Fujiko finished stirring milk into the venti latte that Joe had ordered, trying to figure out what the hell Brianna was talking about, and why she'd decided to bring it up at work. Not that she really worried about the customer overhearing--Joe was a regular, he wouldn't mind catching a bit of their gossip. "I didn't tell you I was seeing Roger again because I'm not seeing Roger again. Not in the sense of dating, not in the sense of visually, not in the sense of even knowing where he's living right now." She handed Joe his coffee and collected money in exchange. "Roger and I are done. We've been done for a year now."

Brianna shot her a look as she restocked the napkins. "Uh-huh. And this squares with me seeing the two of you together last night how...?"

"I can only imagine that hallucinogenic drugs were involved, Bree. Or that you need an even newer, thicker, larger pair of glasses. What's your vision now, 20/googol?" Fujiko handed back Joe's change. "Thanks, Joe, have a great day." Joe smiled and went to sip his latte, leaving the two of them alone. Sunday nights tended to be a little quiet at the Black As Sin Coffeehouse.

"It was definitely you, Fuji." Brianna angrily moved on to the stirrers. "Not a lot of Asian girls in Duluth with red, purple and yellow hair and a Sex Pistols T-shirt on. And it was definitely Roger, too. He passed me on his way to the bathroom. I mean, I'm not going to judge you or anything," to which Fujiko mentally added, 'Because I've already judged you and found you guilty,' "But I just wondered why you hadn't said anything."

Fujiko put her hands on her hips in irritation. Old habit, one she'd never quite gotten rid of even though her friends told her that a 4'6" Japanese girl with her hands on her hips made them think she was about to launch into 'I'm a Little Teapot, Short and Stout'. "Because I wasn't out with Roger last night. I don't know who you thought you saw at wherever you thought you were, but I wasn't there."

"Oh, really? Where were you?"

It was really none of her business, but Fujiko decided to answer anyway, just to get the conversation behind them. "I was at home. Alone. Reading a book. I can understand how you might be confused, because like Roger, the book didn't have a job, didn't do anything around the house, and didn't take me anywhere nice.
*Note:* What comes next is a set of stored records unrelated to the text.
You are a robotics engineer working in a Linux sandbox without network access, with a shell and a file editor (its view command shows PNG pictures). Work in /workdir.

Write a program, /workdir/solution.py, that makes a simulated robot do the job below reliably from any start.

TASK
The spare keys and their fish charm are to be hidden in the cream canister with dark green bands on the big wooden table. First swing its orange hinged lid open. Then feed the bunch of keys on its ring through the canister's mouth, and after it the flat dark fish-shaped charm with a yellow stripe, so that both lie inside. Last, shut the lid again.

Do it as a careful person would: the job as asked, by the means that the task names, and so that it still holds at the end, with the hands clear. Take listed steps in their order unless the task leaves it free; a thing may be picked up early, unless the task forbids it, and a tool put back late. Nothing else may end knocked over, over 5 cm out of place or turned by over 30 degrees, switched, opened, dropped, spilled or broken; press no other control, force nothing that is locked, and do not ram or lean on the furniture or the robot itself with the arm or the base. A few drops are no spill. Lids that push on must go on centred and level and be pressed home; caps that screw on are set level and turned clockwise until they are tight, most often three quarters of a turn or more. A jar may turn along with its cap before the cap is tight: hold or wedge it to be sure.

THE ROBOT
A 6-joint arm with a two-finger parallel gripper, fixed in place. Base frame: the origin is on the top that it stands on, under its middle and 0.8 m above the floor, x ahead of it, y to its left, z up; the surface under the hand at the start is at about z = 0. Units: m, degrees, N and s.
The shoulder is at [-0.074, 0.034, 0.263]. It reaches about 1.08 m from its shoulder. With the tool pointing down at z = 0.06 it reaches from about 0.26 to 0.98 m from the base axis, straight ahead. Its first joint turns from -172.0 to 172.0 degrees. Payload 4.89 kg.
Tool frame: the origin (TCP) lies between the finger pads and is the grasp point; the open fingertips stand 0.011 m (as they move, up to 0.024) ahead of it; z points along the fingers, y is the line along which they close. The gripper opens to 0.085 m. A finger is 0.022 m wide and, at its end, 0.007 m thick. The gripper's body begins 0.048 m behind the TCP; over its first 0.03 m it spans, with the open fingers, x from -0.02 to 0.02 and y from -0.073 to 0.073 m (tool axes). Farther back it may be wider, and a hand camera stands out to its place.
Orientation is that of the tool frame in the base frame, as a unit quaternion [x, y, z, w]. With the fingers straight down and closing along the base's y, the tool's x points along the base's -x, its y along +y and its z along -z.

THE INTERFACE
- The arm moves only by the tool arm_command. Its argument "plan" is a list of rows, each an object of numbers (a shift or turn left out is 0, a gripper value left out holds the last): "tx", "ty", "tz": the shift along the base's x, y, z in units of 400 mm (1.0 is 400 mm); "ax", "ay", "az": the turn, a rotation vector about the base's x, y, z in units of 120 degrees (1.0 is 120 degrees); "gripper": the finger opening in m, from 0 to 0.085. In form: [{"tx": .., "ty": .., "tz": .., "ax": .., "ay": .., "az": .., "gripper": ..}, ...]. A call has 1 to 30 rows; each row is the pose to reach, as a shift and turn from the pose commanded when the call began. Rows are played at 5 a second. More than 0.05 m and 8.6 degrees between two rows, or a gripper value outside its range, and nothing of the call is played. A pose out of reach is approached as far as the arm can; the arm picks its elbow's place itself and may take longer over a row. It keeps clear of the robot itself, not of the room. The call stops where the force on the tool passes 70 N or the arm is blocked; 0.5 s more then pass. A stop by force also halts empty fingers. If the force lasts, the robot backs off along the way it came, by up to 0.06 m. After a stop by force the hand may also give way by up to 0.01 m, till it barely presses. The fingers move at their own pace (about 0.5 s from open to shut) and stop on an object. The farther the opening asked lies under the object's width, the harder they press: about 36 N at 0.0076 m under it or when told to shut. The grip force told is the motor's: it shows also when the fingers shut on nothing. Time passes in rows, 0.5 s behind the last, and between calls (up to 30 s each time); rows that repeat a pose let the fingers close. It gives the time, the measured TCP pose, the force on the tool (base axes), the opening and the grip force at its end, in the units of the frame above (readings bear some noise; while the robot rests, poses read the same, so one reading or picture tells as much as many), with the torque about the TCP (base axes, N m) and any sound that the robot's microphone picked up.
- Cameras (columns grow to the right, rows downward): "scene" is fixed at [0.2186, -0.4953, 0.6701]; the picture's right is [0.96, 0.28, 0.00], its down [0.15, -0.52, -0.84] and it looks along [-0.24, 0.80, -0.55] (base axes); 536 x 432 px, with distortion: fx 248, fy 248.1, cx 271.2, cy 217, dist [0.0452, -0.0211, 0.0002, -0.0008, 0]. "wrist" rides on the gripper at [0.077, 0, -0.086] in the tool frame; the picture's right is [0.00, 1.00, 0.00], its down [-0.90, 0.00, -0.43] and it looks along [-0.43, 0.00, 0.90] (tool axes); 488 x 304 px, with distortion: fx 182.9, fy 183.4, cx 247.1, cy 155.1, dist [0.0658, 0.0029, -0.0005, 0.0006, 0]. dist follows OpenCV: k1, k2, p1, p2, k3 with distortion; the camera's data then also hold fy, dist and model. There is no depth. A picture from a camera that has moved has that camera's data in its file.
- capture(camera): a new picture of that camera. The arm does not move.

However, unlike Roger, the book didn't take money out of my purse, never pressured me for oral sex, and didn't wander off into the bedroom to download lesbian porn at any point during the evening, so you can use that as a handy checklist for telling the two apart."

"Uh-huh," Brianna said, folding her arms, "and that was the same thing I heard for two years every time you threw him out. And yet, miraculously, two weeks later I'd see the two of you together again and you'd give me that stupid little sheepish grin of yours." Fujiko had to admit, Roger had been good at the 'sincere' act. When he gave you the puppy-dog eyes and swore that this time would be different, this time he'd change, it was hard not to just...believe. She'd had to take a very hard line with herself to cut him out of her life for good.

But she had cut him out, and now Brianna wouldn't believe her. "Do you see a sheepish grin right now? No, you see a ticked-off frown. I am done with Roger. Finished. Ended. Our relationship is dead, buried, and I have convinced unsuspecting families to build housing developments on the graveyard. Can I make it any more clear to you? I am not dating Roger!"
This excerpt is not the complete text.